CETP TaqIB Genotype and HDL-C Plasma Levels
After adjusting for study, sex, and age, TaqIB genotype was significantly associated with HDL-C plasma levels (P<0.0001). Mean HDL-C levels were 1.05 (±0.32), 1.08 (±0.33), and 1.1 (±0.33) mmol/L in B1B1, B1B2, and B2B2 individuals, respectively. Among men, the respective values were 1.02 (±0.29), 1.05 (±0.30), and 1.12 (±0.3) mmol/L, and among women they were 1.26 (±0.39), 1.32 (±0.39), and 1.41 (±0.40) mmol/L. Other variables that had a significant association with HDL-C plasma levels (adjusted for study, sex, and age) were smoking, diabetes, prevalence of CAD, BMI, total cholesterol, LDL-C, (logarithmically transformed) triglycerides, and use of alcohol (P<0.0001 for each). TaqIB genotype (adjusted for study, sex, and age) was also significantly associated with total cholesterol (P=0.01) and triglyceride levels (logarithmically transformed, P=0.02), so we did not adjust for these variables in subsequent analyses in this section. Mean total cholesterol levels for B1B1, B1B2, and B2B2 individuals were 5.75 (±1.05), 5.77 (±1.07), and 5.82 (±1.06) mmol/L and mean triglyceride levels were 1.83 (±1.01), 1.80 (±1.02), 1.79 (±1.17) mmol/L, respectively.

After adjustment for study, sex, age, BMI, diabetes, smoking, LDL-C, and use of alcohol, TaqIB genotype still exhibited a highly significant association with HDL-C among cases and among people without CAD. No significant interaction was observed between CAD prevalence and TaqIB genotype for HDL-C levels, so people with and without CAD were combined. In the combined dataset, after adjusting for study, sex, age, BMI, diabetes, smoking, LDL-C, use of alcohol, and CAD prevalence, B1B2 individuals had 0.04 mmol/L (0.03 to 0.05, P<0.0001) higher HDL-C levels and B2B2 individuals had 0.11 mmol/L (0.10 to 0.12, P<0.0001) higher HDL-C levels compared with B1B1 individuals. There was no significant heterogeneity between the studies for the relation between TaqIB genotype and HDL-C levels (P=0.9). There was, however, significant heterogeneity between the studies for absolute HDL-C levels, but when we adjusted for this in a random-effects model, the results were similar to those in the fixed-effects model: HDL-C levels were 0.04 mmol/L (0.03 to 0.05, P<0.0001) higher among B1B2 individuals and 0.11 mmol/L (0.10 to 0.12, P<0.0001) higher among B2B2 individuals than in B1B1 individuals. The relation between the number of B2 alleles and HDL-C levels deviated significantly from linearity (P=0.002). Given this observation and the absolute HDL-C differences observed in B1B2 and B2B2 individuals compared with B1B1 individuals, we conclude that B2 homozygosity has a higher penetrance than heterozygosity.

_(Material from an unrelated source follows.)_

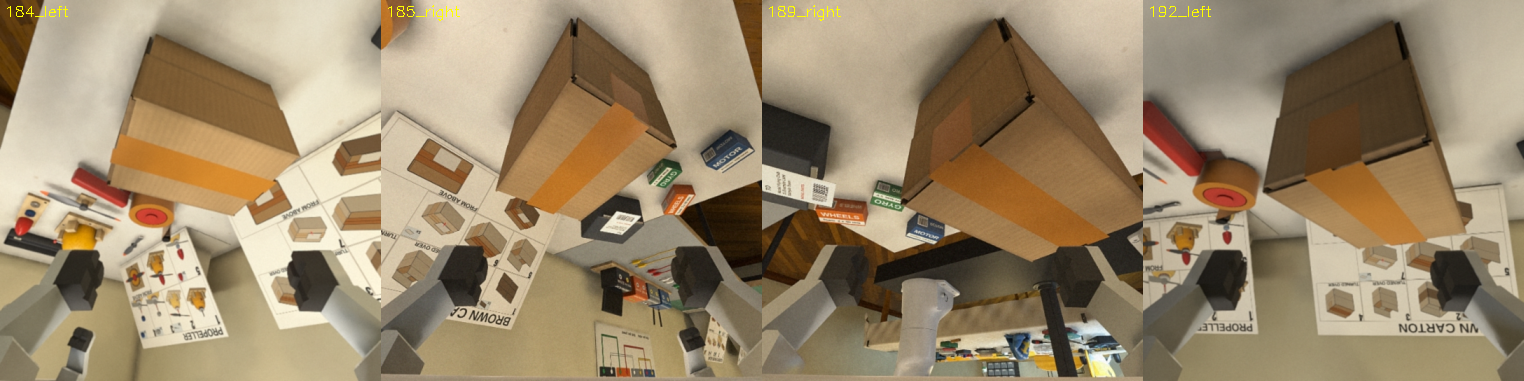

Subsequently, we tested for gene-environment interactions between TaqIB genotype and several risk factors that have been previously reported to show an interaction with TaqIB genotype: sex, BMI, smoking, and use of alcohol. In addition, we tested for an interaction with triglyceride levels. Significant interactions with TaqIB genotype (B2B2 versus B1B1 individuals) were identified for both sex and smoking (P=0.02 for each), such that the relation was attenuated among men and among smokers (Table 4). The adjusted HDL-C difference in B2B2 individuals relative to B1B1 individuals was 0.16 mmol/L (0.10 to 0.22) among women and 0.10 mmol/L (0.09 to 0.12) among men. The corresponding values were 0.11 mmol/L (0.09 to 0.13) and 0.09 mmol/L (0.06 to 0.12) among nonsmokers and smokers, respectively. These interactions were no longer statistically significant when we adjusted for the testing of multiple hypotheses. We did not observe a significant interaction between TaqIB genotype and any other variable.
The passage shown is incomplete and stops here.